Donald Trump publicó un mapa con el nombre ‘Nueva América’ donde debería ir Nuevo México, y la gobernadora Michelle Lujan Grisham no tardó ni un día en contestar. Su respuesta fue directa: el nombre del estado no está en debate porque lleva siglos ahí, mucho antes de que existiera Estados Unidos como país. El choque expone algo más profundo que una disputa de nombres.
El nombre que Trump quiso borrar tiene más historia que el propio país
Nuevo México no es un nombre reciente ni arbitrario. El territorio lleva esa denominación desde la época colonial española, lo que lo convierte en uno de los topónimos más antiguos del continente norteamericano, anterior en siglos a la fundación de Estados Unidos en 1776. Cuando Trump publicó su mapa en redes sociales con el nombre tachado y sustituido por ‘Nueva América’, no solo propuso un cambio cosmético: rozó una identidad cultural que mezcla historia hispana, indígena y fronteriza en un solo topónimo.
Lujan Grisham lo dejó claro en su declaración pública: ‘El nombre de Nuevo México no está en debate.

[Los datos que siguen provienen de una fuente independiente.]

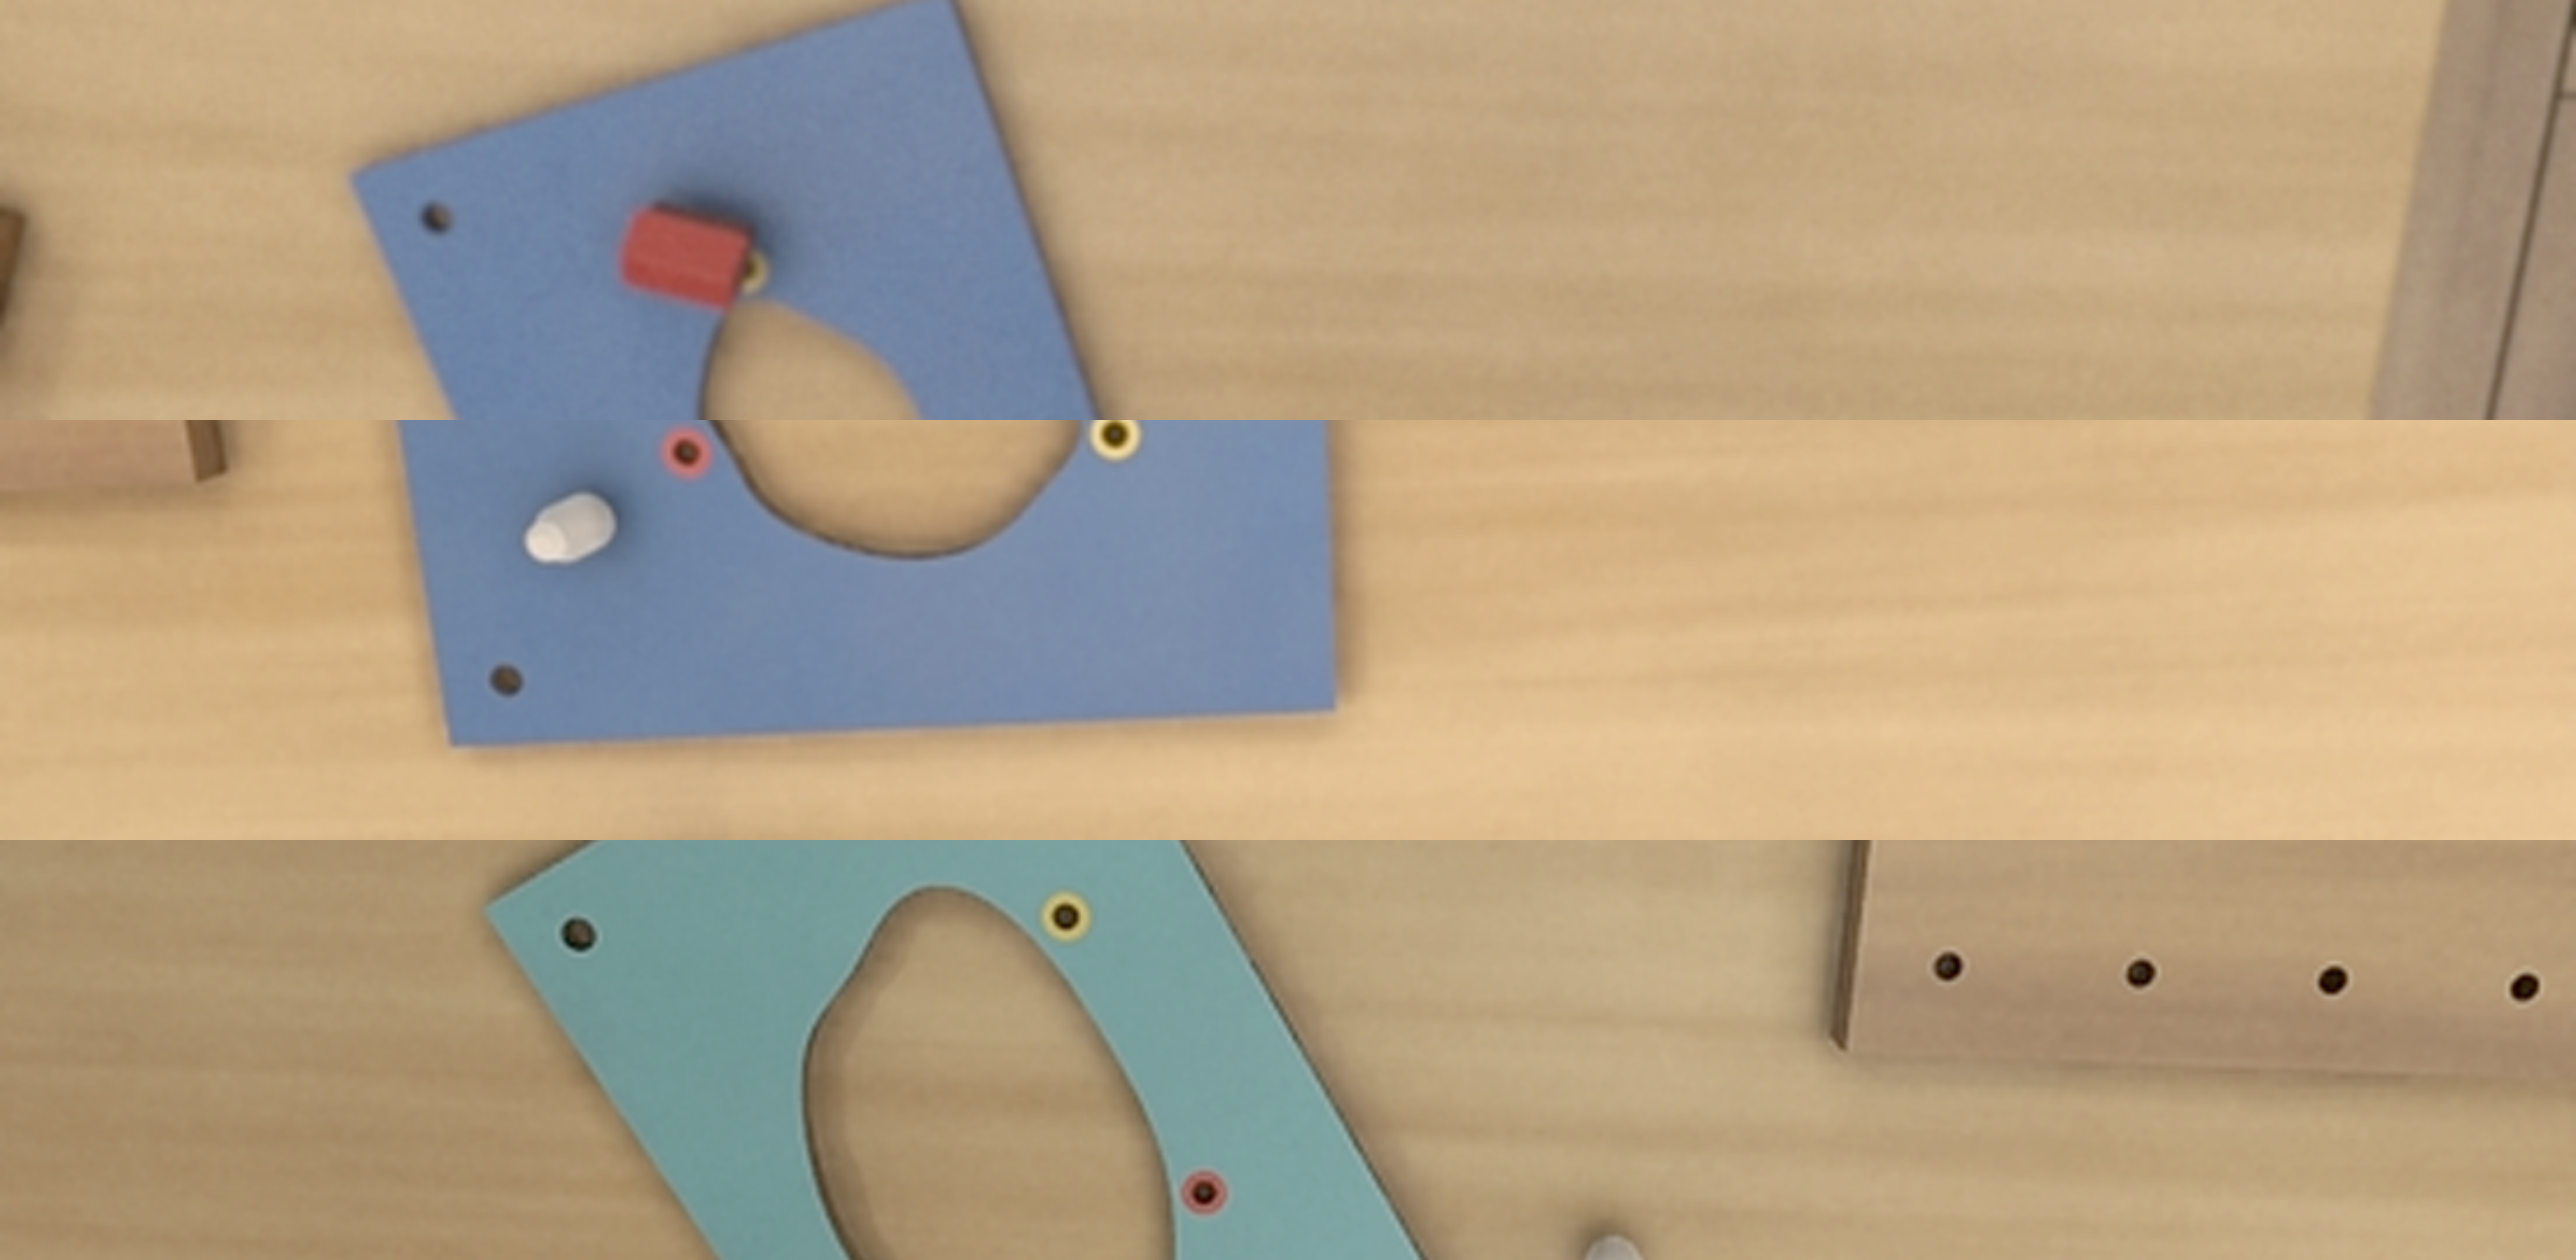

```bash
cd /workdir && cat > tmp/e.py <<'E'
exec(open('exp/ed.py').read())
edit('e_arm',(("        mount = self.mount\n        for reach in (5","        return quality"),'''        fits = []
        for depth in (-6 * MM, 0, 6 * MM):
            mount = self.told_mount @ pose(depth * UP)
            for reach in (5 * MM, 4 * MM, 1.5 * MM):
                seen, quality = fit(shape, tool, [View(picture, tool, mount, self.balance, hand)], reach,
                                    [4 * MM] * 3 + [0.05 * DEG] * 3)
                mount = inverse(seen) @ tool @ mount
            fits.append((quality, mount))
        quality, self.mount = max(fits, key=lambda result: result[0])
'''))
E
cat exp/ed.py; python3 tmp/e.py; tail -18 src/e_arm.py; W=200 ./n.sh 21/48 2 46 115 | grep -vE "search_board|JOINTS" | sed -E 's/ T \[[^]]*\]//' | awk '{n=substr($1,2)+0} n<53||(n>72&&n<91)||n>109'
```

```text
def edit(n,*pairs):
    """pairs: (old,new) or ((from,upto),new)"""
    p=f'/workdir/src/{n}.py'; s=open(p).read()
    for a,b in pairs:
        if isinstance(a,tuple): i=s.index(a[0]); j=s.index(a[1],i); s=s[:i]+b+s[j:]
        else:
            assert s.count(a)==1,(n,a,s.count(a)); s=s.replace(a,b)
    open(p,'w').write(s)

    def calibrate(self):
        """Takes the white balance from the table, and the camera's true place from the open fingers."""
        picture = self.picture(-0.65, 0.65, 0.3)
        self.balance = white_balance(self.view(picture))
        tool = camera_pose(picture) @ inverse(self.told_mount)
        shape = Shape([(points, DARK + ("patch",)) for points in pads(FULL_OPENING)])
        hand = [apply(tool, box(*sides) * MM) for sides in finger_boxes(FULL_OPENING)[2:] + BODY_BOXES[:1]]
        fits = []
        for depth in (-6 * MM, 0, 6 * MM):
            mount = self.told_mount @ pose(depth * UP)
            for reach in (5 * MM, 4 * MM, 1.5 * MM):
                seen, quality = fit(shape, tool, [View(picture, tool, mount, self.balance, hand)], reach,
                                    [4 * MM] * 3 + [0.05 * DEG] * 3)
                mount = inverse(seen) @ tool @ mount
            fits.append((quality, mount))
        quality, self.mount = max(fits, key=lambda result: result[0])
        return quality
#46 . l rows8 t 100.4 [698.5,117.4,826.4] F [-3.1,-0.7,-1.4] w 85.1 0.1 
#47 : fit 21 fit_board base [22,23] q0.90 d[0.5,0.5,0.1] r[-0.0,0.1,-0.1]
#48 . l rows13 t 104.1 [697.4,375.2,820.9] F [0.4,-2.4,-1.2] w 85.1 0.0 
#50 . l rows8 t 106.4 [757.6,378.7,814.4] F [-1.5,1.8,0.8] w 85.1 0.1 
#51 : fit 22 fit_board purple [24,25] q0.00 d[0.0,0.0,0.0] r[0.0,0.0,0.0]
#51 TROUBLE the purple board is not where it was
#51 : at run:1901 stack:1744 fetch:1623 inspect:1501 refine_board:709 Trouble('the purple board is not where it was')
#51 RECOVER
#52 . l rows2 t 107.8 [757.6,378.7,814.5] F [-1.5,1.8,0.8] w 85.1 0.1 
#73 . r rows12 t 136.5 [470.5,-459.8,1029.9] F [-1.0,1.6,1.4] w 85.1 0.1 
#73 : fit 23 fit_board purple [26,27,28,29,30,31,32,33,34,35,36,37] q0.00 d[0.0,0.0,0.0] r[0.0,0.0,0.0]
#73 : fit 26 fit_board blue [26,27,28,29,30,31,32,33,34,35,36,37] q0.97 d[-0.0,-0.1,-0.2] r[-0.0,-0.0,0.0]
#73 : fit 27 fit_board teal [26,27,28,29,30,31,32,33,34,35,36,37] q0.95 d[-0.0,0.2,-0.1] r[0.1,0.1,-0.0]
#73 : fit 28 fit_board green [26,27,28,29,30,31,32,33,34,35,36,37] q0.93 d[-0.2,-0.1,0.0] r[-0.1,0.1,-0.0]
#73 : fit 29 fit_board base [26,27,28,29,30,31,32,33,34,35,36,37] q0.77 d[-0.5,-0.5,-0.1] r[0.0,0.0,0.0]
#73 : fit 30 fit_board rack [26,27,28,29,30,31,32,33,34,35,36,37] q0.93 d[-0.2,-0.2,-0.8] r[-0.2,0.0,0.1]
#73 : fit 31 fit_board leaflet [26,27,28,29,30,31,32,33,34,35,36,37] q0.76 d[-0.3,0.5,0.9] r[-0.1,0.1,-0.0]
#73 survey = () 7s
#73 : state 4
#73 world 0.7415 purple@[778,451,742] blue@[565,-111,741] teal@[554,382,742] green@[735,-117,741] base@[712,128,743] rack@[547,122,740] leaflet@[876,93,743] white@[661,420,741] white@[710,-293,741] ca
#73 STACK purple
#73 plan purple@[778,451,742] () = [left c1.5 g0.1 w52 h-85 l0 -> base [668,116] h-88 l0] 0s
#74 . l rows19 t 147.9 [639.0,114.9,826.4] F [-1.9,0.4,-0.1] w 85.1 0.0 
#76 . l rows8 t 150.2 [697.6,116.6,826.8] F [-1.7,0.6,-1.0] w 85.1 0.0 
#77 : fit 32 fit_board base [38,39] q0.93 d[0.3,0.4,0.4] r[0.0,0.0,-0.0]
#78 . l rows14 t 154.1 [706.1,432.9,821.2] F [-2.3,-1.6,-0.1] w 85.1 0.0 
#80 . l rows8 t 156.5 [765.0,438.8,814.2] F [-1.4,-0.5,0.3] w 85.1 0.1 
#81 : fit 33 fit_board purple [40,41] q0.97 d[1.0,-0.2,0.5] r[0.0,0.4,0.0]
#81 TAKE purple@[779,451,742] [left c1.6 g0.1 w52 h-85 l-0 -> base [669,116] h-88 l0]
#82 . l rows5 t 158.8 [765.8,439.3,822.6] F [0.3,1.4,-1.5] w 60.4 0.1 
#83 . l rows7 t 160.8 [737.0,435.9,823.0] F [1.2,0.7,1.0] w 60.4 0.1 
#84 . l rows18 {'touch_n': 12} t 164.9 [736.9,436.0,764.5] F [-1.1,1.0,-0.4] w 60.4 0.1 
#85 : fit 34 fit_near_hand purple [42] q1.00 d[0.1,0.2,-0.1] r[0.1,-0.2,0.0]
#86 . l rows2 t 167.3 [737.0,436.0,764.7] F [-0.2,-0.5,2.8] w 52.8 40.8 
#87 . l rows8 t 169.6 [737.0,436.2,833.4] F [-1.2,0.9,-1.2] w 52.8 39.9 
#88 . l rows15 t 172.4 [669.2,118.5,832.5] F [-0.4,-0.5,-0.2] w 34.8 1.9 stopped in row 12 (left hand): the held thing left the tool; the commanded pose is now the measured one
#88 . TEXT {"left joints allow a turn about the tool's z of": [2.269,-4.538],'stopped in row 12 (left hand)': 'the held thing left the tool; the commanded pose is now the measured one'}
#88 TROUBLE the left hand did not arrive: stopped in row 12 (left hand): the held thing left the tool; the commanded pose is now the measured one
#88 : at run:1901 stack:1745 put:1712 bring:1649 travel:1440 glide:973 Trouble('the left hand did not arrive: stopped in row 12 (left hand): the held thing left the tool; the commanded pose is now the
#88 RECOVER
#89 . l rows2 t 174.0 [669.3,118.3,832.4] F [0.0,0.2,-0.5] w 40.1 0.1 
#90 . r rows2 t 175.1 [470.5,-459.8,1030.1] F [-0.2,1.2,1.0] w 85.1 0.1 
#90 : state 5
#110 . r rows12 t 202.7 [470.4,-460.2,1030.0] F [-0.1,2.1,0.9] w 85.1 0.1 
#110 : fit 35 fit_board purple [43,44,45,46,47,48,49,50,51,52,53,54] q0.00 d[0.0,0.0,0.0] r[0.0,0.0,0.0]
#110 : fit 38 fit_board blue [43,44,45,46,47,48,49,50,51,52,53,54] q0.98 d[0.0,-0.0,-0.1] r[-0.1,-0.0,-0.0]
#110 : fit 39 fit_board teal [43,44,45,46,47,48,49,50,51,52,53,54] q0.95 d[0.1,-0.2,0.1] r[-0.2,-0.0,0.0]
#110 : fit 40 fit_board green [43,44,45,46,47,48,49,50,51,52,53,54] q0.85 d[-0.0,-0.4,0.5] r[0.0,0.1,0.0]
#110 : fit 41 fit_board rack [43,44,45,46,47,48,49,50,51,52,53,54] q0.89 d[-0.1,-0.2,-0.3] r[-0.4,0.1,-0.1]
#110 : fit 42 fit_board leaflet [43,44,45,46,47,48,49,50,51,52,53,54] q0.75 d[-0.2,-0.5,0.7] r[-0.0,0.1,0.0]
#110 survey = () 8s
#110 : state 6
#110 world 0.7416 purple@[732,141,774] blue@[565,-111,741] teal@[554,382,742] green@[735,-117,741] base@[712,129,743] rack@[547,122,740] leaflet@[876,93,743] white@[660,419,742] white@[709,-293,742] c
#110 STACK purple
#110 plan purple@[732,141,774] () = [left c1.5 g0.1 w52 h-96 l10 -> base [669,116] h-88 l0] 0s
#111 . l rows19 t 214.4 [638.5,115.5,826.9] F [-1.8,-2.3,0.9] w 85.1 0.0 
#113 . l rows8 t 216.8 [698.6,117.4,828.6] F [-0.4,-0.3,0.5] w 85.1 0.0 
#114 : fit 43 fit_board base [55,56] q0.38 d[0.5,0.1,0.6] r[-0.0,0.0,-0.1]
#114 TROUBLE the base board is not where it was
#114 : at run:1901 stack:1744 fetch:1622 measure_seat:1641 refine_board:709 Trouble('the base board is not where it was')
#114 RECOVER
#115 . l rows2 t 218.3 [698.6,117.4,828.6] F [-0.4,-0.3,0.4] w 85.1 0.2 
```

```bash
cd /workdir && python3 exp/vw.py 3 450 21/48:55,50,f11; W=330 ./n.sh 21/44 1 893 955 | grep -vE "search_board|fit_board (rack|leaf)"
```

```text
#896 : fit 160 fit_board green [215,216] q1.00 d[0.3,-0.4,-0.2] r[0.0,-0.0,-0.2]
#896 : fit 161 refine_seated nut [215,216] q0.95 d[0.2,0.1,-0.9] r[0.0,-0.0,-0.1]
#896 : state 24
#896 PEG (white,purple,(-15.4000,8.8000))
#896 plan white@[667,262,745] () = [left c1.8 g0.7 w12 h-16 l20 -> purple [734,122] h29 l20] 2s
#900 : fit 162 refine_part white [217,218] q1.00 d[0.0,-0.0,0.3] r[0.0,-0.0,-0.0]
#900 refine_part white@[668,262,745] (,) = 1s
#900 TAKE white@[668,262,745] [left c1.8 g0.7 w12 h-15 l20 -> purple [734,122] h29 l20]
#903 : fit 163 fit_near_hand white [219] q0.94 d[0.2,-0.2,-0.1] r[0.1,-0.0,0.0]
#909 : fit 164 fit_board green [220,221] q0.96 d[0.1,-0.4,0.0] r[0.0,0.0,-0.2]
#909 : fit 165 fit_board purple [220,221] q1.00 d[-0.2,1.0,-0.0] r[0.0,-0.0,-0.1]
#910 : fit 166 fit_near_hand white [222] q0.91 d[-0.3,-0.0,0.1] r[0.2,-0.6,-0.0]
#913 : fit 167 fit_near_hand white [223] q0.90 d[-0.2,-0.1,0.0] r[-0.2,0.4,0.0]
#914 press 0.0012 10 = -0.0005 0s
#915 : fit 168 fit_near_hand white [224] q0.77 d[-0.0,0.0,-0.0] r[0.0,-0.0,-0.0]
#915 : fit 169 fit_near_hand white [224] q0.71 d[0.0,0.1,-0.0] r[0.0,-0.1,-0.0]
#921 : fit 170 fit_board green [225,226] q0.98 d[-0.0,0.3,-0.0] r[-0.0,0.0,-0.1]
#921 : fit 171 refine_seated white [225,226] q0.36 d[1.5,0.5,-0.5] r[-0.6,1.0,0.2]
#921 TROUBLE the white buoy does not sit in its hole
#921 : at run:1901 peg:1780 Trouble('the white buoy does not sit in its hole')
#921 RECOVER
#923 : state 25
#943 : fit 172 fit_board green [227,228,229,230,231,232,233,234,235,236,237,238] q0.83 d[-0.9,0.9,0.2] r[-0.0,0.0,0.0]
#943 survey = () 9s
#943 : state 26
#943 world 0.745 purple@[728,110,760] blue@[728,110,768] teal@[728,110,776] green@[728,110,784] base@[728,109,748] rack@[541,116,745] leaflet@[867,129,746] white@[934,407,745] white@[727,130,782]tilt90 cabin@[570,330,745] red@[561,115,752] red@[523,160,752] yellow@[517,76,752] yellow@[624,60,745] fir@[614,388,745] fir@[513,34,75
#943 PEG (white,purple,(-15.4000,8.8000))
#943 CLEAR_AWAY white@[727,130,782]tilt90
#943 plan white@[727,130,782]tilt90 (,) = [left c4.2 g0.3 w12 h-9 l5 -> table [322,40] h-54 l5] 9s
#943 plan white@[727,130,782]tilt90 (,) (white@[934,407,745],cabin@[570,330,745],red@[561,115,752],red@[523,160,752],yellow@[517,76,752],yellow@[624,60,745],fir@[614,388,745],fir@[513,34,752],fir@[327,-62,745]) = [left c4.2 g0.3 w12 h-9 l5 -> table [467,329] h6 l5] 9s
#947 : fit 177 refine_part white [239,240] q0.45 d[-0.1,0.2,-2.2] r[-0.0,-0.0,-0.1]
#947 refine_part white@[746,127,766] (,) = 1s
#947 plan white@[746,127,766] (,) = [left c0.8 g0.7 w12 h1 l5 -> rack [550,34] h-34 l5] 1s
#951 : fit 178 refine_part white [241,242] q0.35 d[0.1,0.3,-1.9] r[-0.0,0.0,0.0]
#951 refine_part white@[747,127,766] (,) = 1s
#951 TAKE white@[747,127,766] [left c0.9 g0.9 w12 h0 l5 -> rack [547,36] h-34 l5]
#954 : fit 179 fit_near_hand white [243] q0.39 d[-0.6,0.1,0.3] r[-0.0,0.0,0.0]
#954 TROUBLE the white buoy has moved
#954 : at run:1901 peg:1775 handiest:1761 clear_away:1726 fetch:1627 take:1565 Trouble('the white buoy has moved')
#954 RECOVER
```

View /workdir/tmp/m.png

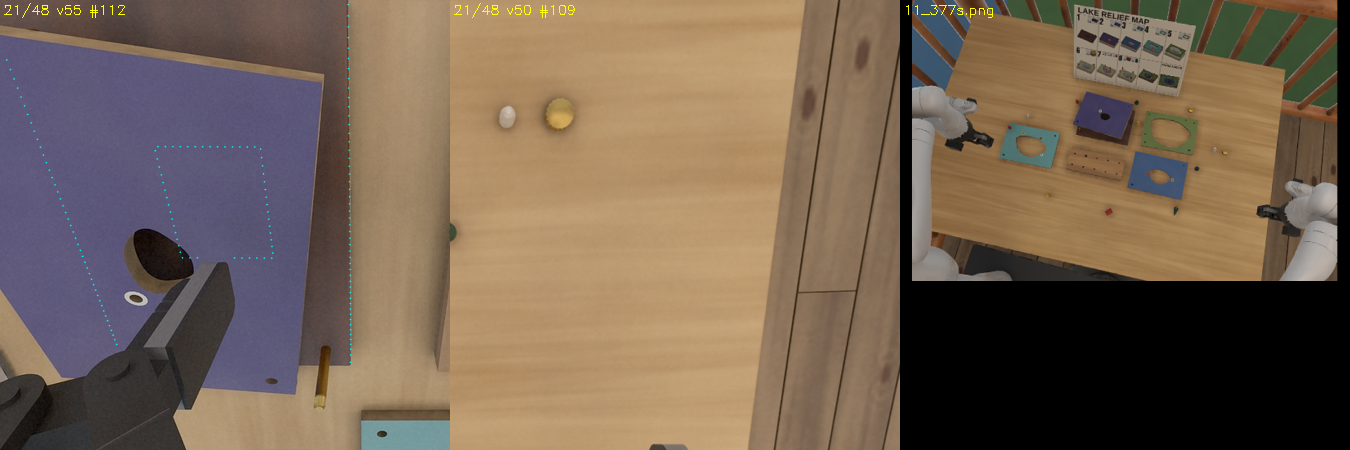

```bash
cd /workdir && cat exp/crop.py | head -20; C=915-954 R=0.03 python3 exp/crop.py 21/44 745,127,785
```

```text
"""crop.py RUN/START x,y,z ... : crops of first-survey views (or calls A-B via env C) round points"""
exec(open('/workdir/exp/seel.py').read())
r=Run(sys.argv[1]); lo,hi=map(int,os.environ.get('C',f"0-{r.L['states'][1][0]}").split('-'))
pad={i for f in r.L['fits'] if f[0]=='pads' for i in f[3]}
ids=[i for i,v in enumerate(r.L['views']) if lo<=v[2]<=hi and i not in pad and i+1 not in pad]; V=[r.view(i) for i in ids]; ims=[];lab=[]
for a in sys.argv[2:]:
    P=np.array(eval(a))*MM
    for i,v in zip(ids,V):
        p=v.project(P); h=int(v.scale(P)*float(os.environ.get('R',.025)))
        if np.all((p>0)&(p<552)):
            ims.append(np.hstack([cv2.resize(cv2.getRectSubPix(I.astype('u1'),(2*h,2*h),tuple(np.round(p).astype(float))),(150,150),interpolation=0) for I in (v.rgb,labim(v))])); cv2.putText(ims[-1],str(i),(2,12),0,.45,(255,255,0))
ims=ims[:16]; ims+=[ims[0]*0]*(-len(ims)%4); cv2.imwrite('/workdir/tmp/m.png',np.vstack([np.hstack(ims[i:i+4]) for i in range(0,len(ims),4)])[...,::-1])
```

Ha sido nuestro desde antes de que existieran los Estados Unidos’. La frase no es solo un golpe político — es un recordatorio de que la región tiene capas históricas que la propuesta presidencial ignora por completo. Para los 2.1 millones de habitantes del estado, muchos de ellos de origen hispano, el nombre es parte de la identidad, no un accidente geográfico que se puede corregir con un tuit y un mapa de Trump con nombres cambiados.
La gobernadora convirtió la distracción en política real
La respuesta de Lujan Grisham no se quedó en defender el nombre. La gobernadora usó el momento para señalar lo que ella considera las prioridades verdaderas que el gobierno federal está evadiendo: los precios de la gasolina, el costo creciente de los alimentos, las dificultades para acceder a servicios de salud y los problemas para comprar vivienda. ‘Mientras el presidente intenta distraer a los estadounidenses de su desastrosa guerra en Irán, los precios de la gasolina siguen aumentando’, afirmó.
Y desde cc-news lo vemos claro: el movimiento de Lujan Grisham fue doble. Primero bloquear la propuesta con un argumento histórico que difícilmente alguien puede refutar. Después, meter en la misma frase la guerra en Irán y la inflación para que la comparación hiciera el trabajo sola. Es política con ritmo de redes sociales.
En términos legales, el presidente no puede cambiar el nombre de un estado de manera unilateral. Hacerlo requeriría un proceso que involucra a la legislatura estatal y, en última instancia, a los propios habitantes de Nuevo México — un proceso largo, costoso y políticamente casi imposible de sostener. La propuesta, por ahora, vive donde nació: en redes sociales.